Выбрать главу

— Да, я помню, утеревъ свои слезы, прервалъ ее Вася, — мнѣ было десять лѣтъ тогда, а я какъ теперь помню… Папа — это было въ Петербургѣ, въ вашемъ будуарѣ,- поцѣловалъ вамъ разъ при мнѣ руку и сказалъ при этомъ — какъ теперь слышу: "знай, Любочка, что ты для меня сто разъ дороже жизни"… A вы, только онъ вышелъ, схватили стклянку съ духами и стали тереть ту руку, которую онъ цѣловалъ.

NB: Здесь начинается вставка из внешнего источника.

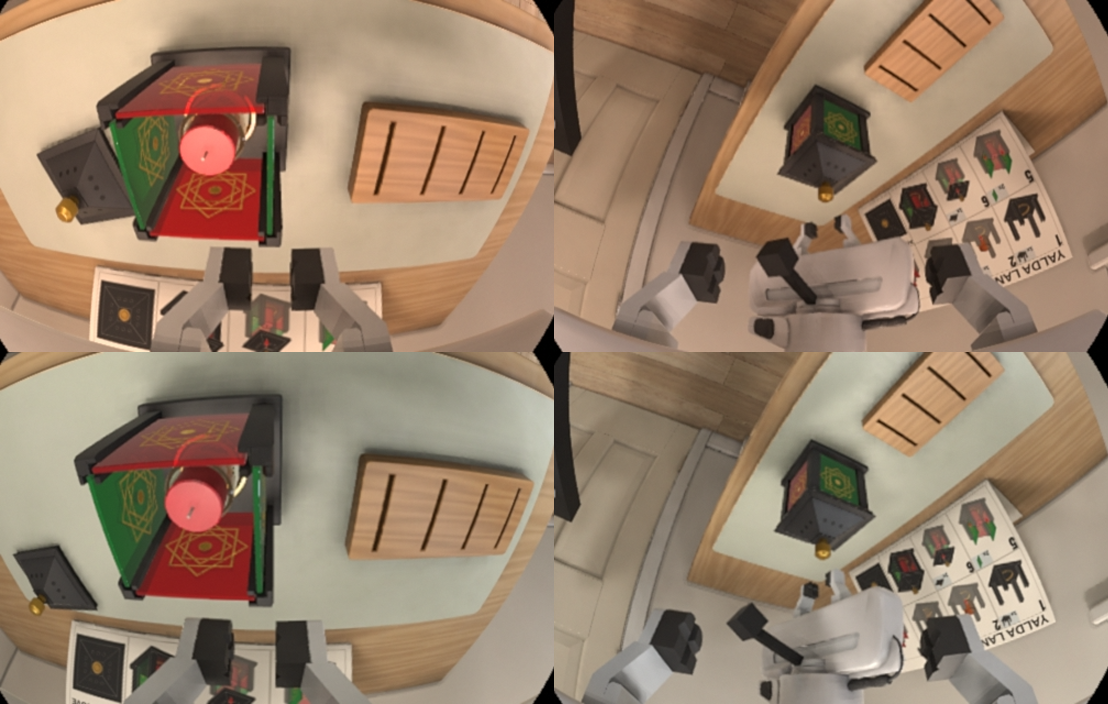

И такое лицо у васъ было, что я, помню, убѣжалъ въ свою комнату и горько, горько заплакалъ… Я тогда еще понялъ, что онъ любилъ васъ такъ, какъ только можетъ любить человѣкъ, а вы… вы его за это ненавидѣли!…

— Я не могла его любить, — и Любовь Петровна вздрогнула всѣмъ тѣломъ, какъ будто все, что было для нея ненавистнаго въ ея прошедшемъ, воочію представало предъ ней въ эту минуту. — Я не могла, повторила она. — Онъ давилъ меня всю жизнь, какъ пудовая гиря!…

— За это и заплачено ему сполна сегодня ночью! новымъ злобнымъ, больнымъ смѣхомъ отвѣчалъ на новую обиду оскорбленный сынъ.

— A еслибъ это было и такъ! воскликнула Любовь Петровна. И, словно противъ ея воли, словно вырвавшись мятежно изъ-подъ сдерживавшихъ ихъ, опущенныхъ ея рѣсницъ, надменно и страстно засверкали ея темно-синіе глаза. — Еслибъ я, дѣйствительно, любила этого человѣка, котораго ты позволилъ себѣ отсюда гнать, — кто имѣетъ право запретить мнѣ любить его? Не ты-ли, осмѣливающійся говорить съ матерью такимъ дерзкимъ, такимъ ядовитымъ языкомъ? Не ты-ли прикажешь мнѣ отказаться отъ единственнаго счастія, какое мнѣ, можетъ быть, суждено на землѣ послѣ того, какъ въ счастіи отказали мнѣ и мужъ мой, и сынъ!…

— Зачѣмъ отказываться? молвилъ Вася, опуская голову на руку, опиравшуюся о его колѣно:- сегодня одного похороните, завтра другаго…. и вы свободны!…

Любовь Петровна шагнула впередъ въ сыну, наклоняясь кънему, и вспыхнула снова, и снова безсильно опустилась на первый попавшійся ей подъ руку стулъ.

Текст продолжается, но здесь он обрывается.